Resolves YES if in 2023 Reddit goes public, otherwise NO. Going public may include IPO, direct listing, SPAC, etc.



From a GQ article last month: https://www.gq-magazine.co.uk/lifestyle/article/steve-huffman-reddit-ceo-interview
>The sprightly 39-year-old is talking to us on a dreary London day, just a few weeks before he’s due to be married and hours before he’s jetting off to a blockchain conference in Paris – seemingly with the intention of shitposting as many crypto bros in-person as possible. Once that’s all done, Reddit is finally growing up and going public, just as Facebook (which was founded a year earlier in 2004) did way back in 2012. “We wanted to IPO the company last year, and the market has not been great,” he says.
Later:
>While an imminent IPO represents the culmination of this eight-year redemption arc, Huffman still hasn’t lost his edge, not least when it comes to TikTok.

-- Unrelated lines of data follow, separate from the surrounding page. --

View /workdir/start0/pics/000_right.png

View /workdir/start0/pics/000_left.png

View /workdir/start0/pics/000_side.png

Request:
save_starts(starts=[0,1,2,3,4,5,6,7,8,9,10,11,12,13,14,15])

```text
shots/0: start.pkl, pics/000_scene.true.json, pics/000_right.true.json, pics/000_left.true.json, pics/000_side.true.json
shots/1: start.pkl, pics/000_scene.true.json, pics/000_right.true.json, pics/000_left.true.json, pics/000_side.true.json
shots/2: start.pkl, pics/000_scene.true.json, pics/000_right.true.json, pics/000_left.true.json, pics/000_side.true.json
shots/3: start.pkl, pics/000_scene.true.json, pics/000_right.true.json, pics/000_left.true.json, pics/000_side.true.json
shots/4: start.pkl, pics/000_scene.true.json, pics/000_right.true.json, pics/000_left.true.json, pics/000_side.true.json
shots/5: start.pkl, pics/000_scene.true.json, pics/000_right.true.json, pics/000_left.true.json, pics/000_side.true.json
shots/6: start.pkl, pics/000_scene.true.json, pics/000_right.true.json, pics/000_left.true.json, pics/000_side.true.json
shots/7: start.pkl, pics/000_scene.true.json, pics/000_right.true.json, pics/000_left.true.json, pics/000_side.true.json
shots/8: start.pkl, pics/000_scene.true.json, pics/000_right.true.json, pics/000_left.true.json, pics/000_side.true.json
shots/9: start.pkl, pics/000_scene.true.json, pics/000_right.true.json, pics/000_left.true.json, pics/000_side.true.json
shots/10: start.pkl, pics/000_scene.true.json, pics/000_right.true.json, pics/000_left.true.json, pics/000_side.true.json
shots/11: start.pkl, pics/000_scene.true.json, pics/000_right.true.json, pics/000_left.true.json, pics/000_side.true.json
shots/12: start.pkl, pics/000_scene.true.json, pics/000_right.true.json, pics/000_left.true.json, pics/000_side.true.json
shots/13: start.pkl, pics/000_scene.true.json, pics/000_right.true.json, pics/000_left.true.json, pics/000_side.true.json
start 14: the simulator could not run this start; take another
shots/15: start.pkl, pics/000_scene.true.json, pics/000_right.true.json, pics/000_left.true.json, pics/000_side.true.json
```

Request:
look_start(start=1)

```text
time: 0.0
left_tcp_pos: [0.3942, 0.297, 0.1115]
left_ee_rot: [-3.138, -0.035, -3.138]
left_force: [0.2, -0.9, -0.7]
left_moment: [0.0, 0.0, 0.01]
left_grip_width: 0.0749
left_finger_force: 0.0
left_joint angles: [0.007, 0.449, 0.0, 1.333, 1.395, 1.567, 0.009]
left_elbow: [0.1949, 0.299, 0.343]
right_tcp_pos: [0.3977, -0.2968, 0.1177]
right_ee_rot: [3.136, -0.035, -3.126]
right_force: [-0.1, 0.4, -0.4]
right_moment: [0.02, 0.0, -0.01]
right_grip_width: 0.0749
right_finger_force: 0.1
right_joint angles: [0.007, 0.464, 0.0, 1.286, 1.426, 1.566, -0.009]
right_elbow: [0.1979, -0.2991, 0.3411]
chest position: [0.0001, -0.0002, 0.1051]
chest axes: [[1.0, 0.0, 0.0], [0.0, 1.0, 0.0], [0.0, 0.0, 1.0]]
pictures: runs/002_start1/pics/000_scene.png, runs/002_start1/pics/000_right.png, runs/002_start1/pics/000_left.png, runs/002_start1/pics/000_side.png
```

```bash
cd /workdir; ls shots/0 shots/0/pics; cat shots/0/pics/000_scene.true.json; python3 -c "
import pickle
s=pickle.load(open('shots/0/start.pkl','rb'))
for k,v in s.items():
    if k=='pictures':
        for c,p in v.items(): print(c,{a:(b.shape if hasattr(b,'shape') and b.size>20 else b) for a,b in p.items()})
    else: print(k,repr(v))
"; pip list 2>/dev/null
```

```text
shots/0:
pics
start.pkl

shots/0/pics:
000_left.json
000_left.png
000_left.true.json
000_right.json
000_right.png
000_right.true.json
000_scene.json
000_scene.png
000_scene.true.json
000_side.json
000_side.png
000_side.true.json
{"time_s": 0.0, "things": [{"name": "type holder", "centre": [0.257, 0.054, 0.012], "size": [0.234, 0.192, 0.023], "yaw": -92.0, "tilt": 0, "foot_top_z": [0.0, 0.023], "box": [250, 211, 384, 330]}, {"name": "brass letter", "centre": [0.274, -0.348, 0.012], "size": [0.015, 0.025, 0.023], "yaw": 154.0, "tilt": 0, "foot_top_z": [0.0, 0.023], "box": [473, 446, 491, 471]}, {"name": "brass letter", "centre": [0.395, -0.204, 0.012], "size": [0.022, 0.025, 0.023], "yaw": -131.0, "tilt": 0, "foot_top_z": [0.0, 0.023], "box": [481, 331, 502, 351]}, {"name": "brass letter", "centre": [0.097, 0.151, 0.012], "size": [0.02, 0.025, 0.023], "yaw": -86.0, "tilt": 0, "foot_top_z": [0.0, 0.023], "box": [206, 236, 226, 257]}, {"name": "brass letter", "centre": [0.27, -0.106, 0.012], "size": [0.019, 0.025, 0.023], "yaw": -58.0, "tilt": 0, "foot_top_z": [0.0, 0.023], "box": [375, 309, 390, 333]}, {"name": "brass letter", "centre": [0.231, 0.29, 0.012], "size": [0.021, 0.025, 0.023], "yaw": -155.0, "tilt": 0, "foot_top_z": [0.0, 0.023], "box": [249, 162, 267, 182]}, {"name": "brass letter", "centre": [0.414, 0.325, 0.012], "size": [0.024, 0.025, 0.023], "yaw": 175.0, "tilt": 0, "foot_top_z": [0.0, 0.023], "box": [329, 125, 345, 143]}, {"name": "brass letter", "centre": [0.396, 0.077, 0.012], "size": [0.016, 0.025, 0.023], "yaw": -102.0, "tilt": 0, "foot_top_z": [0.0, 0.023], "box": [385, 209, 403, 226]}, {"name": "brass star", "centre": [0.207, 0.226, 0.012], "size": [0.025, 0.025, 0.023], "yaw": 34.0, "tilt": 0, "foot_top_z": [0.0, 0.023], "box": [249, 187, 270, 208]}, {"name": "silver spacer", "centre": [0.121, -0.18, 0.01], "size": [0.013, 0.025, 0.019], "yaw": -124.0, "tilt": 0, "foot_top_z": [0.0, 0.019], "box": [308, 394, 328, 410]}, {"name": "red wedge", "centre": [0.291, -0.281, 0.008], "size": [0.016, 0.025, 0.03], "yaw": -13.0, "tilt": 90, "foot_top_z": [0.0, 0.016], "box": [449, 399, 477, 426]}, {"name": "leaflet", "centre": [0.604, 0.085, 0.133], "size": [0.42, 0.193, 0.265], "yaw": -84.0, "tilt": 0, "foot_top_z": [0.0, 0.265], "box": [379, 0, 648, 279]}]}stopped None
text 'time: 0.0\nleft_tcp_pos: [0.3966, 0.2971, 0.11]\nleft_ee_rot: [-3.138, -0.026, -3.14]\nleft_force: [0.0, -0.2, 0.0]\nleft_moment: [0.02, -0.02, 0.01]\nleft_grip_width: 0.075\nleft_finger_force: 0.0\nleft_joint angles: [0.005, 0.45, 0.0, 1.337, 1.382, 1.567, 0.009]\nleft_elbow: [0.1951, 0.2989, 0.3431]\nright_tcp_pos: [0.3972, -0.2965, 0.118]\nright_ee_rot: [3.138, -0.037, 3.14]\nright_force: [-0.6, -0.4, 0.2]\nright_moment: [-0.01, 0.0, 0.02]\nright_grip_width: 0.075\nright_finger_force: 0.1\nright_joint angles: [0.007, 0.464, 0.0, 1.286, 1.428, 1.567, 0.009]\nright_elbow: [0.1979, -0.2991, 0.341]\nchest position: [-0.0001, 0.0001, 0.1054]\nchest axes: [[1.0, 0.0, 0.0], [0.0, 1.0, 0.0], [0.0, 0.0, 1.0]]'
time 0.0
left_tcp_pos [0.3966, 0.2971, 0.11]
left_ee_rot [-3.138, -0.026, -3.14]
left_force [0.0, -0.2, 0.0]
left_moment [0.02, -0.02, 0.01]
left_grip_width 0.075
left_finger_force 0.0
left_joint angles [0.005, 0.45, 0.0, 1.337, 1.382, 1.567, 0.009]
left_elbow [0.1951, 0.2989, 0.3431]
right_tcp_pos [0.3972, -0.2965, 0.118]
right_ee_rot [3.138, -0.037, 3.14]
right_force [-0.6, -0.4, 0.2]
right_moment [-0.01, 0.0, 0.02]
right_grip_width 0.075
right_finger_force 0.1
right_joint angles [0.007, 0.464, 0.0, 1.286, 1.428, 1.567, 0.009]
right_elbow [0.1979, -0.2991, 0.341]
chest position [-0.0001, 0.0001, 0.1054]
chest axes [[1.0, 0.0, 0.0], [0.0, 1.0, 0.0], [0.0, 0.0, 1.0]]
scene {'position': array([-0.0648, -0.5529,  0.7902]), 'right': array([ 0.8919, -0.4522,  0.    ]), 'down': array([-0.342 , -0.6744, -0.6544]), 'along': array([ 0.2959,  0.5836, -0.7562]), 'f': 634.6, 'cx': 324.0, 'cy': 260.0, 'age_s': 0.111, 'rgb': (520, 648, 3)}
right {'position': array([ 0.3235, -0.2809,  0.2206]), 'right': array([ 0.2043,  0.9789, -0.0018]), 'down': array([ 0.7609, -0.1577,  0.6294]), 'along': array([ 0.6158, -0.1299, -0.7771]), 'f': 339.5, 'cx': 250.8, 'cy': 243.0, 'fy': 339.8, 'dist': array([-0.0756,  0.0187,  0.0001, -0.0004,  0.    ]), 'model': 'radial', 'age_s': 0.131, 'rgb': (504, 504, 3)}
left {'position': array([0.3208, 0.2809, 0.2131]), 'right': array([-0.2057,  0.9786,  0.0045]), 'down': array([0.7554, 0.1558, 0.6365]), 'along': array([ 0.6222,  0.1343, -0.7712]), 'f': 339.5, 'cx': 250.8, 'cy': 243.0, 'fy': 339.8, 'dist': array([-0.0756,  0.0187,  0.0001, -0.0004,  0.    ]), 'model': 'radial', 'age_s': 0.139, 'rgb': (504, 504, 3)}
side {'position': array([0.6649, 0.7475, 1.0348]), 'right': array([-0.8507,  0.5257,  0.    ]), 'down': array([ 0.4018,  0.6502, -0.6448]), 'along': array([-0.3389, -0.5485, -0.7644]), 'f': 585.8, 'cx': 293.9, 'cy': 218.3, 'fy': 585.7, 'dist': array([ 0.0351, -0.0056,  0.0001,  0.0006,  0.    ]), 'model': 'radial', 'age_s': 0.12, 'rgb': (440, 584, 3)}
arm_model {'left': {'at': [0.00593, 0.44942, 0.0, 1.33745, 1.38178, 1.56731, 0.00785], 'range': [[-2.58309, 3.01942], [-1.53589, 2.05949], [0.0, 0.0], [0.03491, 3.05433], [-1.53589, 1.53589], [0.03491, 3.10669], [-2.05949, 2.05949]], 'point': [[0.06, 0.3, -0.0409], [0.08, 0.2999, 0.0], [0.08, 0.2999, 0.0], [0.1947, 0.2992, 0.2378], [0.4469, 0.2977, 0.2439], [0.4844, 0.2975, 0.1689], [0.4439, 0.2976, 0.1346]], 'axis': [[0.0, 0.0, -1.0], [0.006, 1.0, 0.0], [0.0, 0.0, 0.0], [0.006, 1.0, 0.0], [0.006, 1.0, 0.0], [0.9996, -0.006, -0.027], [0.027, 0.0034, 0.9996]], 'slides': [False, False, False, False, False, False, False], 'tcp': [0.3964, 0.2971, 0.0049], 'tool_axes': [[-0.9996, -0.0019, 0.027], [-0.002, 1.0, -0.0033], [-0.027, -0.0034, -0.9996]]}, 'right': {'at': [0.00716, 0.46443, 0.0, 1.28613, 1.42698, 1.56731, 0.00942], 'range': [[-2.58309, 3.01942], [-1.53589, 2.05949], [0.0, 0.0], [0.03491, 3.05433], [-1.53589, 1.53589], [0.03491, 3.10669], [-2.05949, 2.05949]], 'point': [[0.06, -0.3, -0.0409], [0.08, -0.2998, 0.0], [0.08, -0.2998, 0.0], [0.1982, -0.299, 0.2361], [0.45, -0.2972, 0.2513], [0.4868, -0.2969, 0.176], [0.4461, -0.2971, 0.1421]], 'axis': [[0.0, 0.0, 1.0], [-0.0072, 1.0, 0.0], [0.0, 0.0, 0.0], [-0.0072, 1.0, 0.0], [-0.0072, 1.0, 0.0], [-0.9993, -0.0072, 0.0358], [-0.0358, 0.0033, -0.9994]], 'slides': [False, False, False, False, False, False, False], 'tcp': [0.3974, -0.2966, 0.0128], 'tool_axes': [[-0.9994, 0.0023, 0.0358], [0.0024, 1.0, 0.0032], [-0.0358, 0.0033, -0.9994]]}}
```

@ByrneHobart Are there really any tangable reasons this wouldn't happen this year? Would expect to see this market higher
@ScipioFabius sorry to be on the other side of the trade, but the first rate cut is priced now in Nov this year. And we'll be going by then through a bunch of restructuring for companies that have too much debt.
Everybody is looking for Stripe or Bytedance to IPO and since the first one just raised a round, they can wait till H1 2024 for lower interest rates to permeate and sell high.
I can't see Reddit or FWIW a medium unicorn IPO this year, unless they are forced to raise capital. But the private markets for tech companies haven't puked like in 2001.